Plants absorb water constantly, but the physical forces driving this absorption change drastically between day and night. During the day, the primary mechanism of water movement is a powerful, solar-driven suction, whereas the nocturnal process is a slower, internal push. This shift in mechanism allows the plant to manage its water resources efficiently whether the sun is shining or not.
The Daytime Water Cycle Driven by Transpiration
The rapid movement of water during daylight hours is powered by the sun through a process called transpiration. Transpiration is the evaporation of water vapor from the plant’s leaves, primarily through tiny pores known as stomata. When the stomata open to allow carbon dioxide uptake for photosynthesis, water is inevitably lost to the atmosphere.
This water loss from the leaf surface creates a strong negative pressure, or tension, which pulls the entire column of water up from the roots through the xylem tissue. This process, known as the Cohesion-Tension Theory, relies on two physical properties of water. Water molecules exhibit cohesion, meaning they stick strongly to each other, and adhesion, meaning they stick to the walls of the narrow xylem vessels, creating a continuous, unbroken chain stretching from the root hairs to the leaves. This pulling force, which can be equivalent to a negative pressure of around -2 megapascals (MPa), is powerful enough to draw water to the top of the tallest trees.
The rate of water absorption during the day is directly proportional to the rate of water loss through transpiration. Because the pull originates in the leaves and is transmitted down, water uptake is very fast when the sun is out and the air is dry. This daytime cycle is a high-volume process, delivering the water required for photosynthesis and helping to cool the plant through evaporative cooling.
How Plants Absorb Water When Stomata Close
As light fades, most plants close their stomata to conserve water, which eliminates the driving force of transpiration pull. Water absorption at the roots continues through a different mechanism known as root pressure. This uptake relies on the fact that the root cells actively transport mineral ions and other solutes into the xylem.

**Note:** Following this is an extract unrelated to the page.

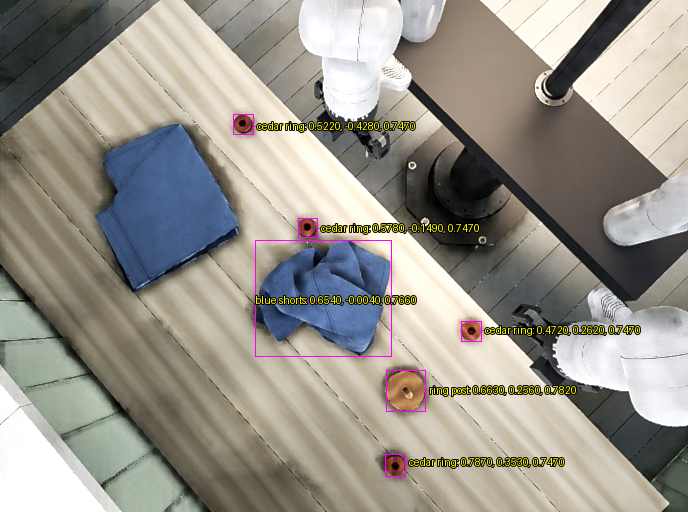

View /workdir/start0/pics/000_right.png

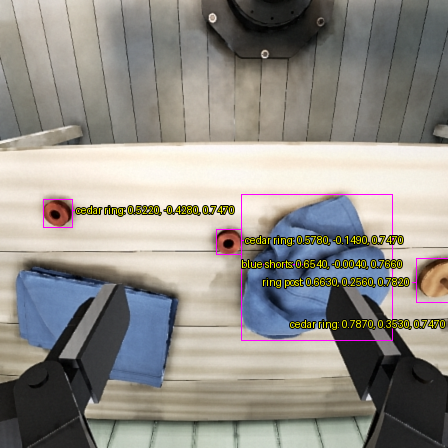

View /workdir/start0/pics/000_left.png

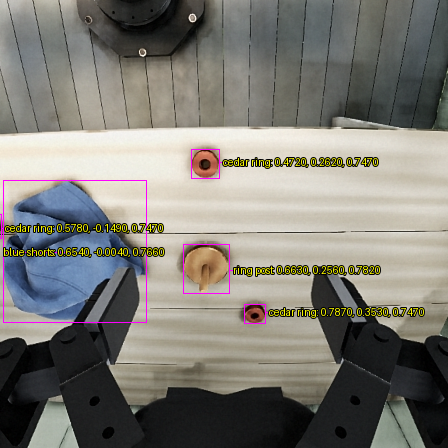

This active accumulation of solutes creates a lower water concentration inside the root’s vascular cylinder compared to the surrounding soil water. Following the principle of osmosis, water naturally moves from the area of higher concentration (the moist soil) into the area of lower concentration (the root cells). The continuous influx of water into the roots, without the compensating loss through transpiration, generates a positive hydrostatic pressure within the xylem.
This positive root pressure pushes the column of water up the xylem, ensuring a slow but steady supply of water and dissolved minerals throughout the night. Although this push is far weaker than the daytime transpiration pull—often only capable of raising water a few meters—it maintains a continuous flow. This steady, low-volume movement prevents the water column in the xylem from breaking and allows the roots to continue mining the soil for nutrients.
The Phenomenon of Guttation
The most visible physical evidence that plants absorb and move water at night is guttation, which refers to the appearance of small droplets of liquid water on the tips or edges of leaves, often mistaken for dew. This phenomenon typically occurs in the early morning when the soil is very moist and the air is highly humid, preventing residual evaporation.
The positive root pressure generated during the night forces the excess water out of the leaf tissue. This liquid is exuded through specialized pores located at the ends of leaf veins called hydathodes. Unlike stomata, which open and close, hydathodes are small, permanent openings.
The fluid released during guttation is not pure water, but rather a dilute solution of the xylem sap, containing various dissolved minerals and sugars. Guttation is most common in small, herbaceous plants and grasses, where the root pressure generated can be sufficient to push the water column all the way to the leaf margins.